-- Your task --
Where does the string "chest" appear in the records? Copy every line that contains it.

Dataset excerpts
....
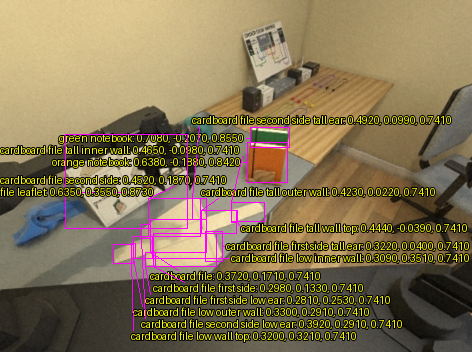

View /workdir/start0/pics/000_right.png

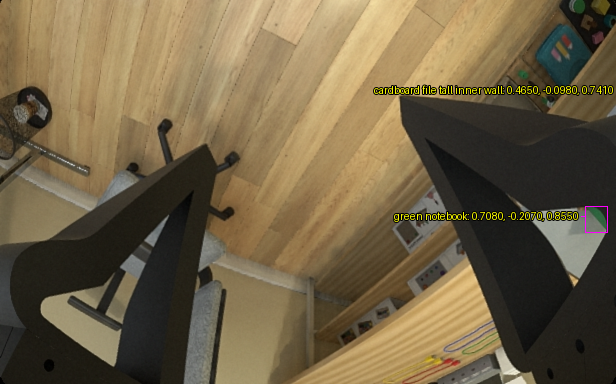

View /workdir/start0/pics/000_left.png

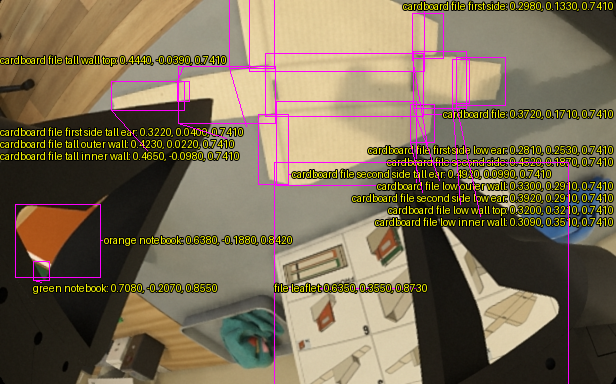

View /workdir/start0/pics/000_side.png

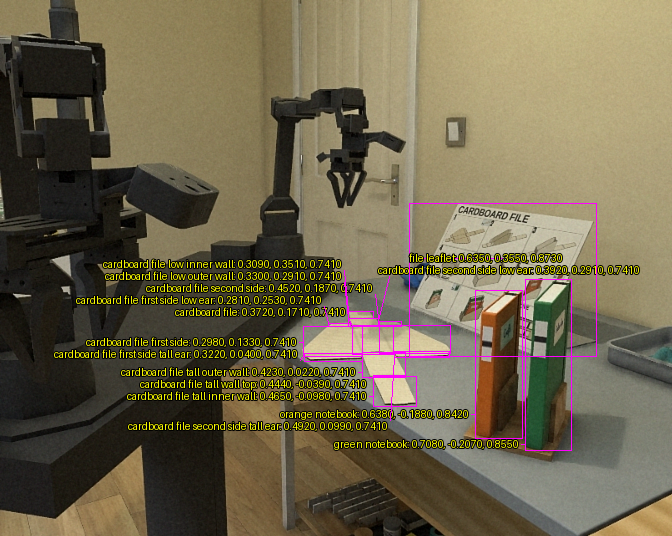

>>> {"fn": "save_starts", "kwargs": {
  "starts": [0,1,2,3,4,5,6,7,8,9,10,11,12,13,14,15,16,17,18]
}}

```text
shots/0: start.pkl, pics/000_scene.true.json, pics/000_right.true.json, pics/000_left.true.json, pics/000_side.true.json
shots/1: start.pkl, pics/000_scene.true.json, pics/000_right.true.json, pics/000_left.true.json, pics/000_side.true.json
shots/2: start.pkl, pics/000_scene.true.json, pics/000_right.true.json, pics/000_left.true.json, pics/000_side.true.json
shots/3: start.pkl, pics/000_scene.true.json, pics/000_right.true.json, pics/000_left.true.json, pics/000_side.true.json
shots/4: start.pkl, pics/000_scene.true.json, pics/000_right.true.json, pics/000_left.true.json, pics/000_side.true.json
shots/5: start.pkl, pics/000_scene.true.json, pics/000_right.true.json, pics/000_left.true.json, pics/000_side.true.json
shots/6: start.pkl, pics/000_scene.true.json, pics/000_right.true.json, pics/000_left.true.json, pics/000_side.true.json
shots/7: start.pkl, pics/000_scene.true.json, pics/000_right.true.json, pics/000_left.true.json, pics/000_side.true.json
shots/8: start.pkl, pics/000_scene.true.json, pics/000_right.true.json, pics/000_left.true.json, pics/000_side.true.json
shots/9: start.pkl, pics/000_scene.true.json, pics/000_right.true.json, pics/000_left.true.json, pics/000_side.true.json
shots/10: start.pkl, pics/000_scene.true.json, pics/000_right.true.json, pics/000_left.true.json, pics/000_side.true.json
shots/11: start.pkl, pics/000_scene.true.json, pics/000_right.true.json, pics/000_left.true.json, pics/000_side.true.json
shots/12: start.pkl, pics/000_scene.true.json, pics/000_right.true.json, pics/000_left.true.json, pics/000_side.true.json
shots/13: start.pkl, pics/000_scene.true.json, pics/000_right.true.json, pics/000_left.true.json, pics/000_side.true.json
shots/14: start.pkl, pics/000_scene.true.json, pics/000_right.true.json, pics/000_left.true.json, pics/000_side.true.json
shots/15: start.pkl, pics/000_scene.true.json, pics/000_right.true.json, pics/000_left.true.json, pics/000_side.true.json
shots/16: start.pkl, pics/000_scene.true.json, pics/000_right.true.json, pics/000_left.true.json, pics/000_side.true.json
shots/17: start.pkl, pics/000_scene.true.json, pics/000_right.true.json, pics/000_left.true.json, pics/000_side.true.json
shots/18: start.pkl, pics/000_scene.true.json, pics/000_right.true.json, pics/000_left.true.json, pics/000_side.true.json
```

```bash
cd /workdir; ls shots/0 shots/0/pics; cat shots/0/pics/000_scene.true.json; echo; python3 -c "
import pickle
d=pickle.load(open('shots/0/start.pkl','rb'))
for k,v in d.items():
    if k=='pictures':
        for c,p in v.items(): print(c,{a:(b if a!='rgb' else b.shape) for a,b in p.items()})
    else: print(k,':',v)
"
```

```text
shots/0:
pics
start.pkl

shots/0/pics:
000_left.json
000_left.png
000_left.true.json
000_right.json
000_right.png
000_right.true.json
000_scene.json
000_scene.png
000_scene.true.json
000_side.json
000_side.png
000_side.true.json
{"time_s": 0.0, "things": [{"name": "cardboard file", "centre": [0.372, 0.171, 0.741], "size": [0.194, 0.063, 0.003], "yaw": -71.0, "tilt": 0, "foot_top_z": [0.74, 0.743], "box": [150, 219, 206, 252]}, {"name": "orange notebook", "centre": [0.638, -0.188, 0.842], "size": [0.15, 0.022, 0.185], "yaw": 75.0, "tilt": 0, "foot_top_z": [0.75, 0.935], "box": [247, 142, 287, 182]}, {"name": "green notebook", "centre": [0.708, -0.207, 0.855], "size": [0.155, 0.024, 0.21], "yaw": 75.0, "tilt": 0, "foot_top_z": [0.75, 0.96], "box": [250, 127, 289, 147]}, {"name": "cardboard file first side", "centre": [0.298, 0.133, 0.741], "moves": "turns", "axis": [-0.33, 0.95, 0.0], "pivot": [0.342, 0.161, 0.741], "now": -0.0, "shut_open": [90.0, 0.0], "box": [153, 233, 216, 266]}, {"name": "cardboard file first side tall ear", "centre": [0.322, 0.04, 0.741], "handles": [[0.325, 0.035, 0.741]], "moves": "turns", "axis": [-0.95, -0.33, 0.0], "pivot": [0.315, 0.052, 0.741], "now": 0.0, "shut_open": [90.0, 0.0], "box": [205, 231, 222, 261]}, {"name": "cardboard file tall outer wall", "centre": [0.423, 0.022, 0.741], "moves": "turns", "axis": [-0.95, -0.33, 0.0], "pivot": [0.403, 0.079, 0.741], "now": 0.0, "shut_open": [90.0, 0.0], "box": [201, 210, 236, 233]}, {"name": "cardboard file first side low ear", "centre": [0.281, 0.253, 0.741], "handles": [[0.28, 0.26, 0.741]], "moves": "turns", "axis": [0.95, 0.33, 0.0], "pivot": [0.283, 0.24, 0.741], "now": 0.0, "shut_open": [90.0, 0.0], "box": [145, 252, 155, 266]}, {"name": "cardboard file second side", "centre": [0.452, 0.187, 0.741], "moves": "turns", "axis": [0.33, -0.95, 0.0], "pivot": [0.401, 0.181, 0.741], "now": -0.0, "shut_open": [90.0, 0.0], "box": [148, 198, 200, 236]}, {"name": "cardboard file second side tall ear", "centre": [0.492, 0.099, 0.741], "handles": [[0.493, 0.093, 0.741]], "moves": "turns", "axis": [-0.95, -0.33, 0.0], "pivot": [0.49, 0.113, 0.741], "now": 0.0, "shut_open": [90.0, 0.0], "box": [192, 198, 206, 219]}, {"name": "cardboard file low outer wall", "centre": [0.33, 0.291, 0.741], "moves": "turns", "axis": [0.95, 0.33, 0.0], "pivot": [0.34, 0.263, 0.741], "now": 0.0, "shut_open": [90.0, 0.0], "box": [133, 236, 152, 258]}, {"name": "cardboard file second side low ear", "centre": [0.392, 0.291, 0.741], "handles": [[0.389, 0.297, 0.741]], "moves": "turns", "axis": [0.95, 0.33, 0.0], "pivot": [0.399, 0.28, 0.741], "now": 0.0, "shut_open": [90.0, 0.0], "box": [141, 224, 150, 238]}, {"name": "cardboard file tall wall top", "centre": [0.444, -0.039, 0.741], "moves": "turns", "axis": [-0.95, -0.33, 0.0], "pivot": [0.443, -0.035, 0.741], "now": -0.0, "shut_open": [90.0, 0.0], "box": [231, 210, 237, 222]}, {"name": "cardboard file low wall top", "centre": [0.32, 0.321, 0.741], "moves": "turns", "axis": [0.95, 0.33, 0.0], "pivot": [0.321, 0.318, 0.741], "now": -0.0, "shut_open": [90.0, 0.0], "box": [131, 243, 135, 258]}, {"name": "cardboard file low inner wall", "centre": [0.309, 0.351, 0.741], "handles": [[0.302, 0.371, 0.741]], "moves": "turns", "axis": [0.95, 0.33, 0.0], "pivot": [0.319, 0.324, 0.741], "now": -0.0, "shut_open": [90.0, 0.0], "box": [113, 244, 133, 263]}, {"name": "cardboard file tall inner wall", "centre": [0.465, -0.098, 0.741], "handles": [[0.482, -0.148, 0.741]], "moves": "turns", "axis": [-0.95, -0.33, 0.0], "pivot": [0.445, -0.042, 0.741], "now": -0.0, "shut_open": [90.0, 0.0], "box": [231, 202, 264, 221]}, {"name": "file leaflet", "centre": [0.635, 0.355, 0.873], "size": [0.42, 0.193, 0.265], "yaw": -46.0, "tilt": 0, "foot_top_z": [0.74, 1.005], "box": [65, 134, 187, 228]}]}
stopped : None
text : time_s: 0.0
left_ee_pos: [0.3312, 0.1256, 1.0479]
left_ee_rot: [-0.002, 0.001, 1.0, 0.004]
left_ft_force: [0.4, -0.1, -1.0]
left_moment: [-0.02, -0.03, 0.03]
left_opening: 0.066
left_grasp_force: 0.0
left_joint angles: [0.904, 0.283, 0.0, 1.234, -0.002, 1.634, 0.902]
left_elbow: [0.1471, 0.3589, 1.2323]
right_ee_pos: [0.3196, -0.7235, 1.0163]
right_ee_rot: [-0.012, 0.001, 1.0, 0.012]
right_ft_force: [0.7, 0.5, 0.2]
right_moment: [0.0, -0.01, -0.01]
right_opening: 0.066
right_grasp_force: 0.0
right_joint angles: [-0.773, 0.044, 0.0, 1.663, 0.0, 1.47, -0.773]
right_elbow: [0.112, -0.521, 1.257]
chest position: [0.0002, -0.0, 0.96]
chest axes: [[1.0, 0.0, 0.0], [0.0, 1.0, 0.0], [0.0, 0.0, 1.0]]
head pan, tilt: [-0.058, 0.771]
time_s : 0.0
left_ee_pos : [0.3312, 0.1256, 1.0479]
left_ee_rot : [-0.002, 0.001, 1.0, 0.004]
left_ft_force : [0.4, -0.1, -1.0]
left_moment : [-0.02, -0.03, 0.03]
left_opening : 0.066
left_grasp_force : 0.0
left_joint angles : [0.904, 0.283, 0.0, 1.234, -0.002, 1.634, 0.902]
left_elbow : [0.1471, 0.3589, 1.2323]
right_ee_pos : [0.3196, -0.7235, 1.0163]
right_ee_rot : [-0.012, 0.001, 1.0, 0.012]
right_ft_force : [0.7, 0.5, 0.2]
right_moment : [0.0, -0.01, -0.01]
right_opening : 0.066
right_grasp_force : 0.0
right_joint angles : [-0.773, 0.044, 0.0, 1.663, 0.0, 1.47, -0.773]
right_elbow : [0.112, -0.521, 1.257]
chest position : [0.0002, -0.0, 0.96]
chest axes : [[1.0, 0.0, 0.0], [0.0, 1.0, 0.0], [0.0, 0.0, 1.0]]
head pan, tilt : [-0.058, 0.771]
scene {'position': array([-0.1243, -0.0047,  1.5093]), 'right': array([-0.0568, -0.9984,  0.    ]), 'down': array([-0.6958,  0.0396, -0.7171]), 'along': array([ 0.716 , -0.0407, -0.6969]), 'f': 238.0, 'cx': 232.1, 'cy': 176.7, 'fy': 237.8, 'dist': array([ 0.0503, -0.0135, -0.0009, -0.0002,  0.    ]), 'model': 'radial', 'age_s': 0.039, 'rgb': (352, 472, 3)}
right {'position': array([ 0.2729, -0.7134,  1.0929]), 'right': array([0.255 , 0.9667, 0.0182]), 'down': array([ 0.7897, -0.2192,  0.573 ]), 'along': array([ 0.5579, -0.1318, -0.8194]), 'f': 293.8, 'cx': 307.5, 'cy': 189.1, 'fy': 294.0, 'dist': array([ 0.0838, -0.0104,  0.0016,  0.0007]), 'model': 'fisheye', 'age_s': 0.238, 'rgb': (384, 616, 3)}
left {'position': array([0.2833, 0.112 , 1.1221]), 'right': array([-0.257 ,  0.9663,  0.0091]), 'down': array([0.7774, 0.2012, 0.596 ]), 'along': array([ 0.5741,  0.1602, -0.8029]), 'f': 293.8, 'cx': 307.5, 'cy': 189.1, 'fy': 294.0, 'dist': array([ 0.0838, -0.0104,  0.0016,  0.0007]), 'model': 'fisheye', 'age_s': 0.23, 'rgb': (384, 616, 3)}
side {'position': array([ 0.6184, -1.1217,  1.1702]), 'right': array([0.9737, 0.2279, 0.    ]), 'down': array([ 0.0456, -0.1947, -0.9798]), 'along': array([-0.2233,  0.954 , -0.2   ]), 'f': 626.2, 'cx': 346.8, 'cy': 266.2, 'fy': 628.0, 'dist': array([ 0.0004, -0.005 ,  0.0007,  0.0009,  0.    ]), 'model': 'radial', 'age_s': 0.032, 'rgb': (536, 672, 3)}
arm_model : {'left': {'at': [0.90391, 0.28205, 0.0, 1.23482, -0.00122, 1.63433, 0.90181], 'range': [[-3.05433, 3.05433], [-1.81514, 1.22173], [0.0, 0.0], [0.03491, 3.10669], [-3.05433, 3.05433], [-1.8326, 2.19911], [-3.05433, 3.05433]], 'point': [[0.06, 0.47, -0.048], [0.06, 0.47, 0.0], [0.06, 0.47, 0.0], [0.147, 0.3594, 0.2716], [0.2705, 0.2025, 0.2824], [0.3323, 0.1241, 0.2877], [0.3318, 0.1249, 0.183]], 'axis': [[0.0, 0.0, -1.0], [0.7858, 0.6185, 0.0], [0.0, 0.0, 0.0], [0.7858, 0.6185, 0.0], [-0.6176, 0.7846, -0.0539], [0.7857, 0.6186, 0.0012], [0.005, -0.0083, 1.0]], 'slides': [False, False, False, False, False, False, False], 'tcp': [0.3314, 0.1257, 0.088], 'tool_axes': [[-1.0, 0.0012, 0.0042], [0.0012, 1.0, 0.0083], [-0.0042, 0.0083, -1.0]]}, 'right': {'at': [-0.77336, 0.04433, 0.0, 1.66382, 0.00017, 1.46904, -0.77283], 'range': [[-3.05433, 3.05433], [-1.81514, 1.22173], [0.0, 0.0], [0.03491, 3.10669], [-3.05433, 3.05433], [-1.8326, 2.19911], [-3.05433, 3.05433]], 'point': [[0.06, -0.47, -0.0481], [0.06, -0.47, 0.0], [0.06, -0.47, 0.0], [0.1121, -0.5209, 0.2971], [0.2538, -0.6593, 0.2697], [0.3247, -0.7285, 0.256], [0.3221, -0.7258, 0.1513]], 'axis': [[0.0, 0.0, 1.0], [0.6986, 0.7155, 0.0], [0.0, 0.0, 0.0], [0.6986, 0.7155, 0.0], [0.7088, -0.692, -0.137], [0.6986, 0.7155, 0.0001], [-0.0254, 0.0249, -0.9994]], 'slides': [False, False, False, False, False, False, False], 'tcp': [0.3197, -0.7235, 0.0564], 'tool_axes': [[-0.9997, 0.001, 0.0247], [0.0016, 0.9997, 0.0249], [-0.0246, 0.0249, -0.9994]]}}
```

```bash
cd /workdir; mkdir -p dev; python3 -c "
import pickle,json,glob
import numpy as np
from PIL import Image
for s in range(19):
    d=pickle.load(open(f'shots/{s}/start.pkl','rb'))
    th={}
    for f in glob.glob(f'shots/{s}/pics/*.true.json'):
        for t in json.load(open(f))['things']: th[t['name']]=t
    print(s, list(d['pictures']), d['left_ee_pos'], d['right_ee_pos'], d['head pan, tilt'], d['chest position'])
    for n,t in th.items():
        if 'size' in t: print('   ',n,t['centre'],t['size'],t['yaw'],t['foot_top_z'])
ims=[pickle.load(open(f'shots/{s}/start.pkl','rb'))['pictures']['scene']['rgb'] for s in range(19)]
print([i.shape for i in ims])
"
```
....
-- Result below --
chest position: [0.0002, -0.0, 0.96]
chest axes: [[1.0, 0.0, 0.0], [0.0, 1.0, 0.0], [0.0, 0.0, 1.0]]
chest position : [0.0002, -0.0, 0.96]
chest axes : [[1.0, 0.0, 0.0], [0.0, 1.0, 0.0], [0.0, 0.0, 1.0]]
    print(s, list(d['pictures']), d['left_ee_pos'], d['right_ee_pos'], d['head pan, tilt'], d['chest position'])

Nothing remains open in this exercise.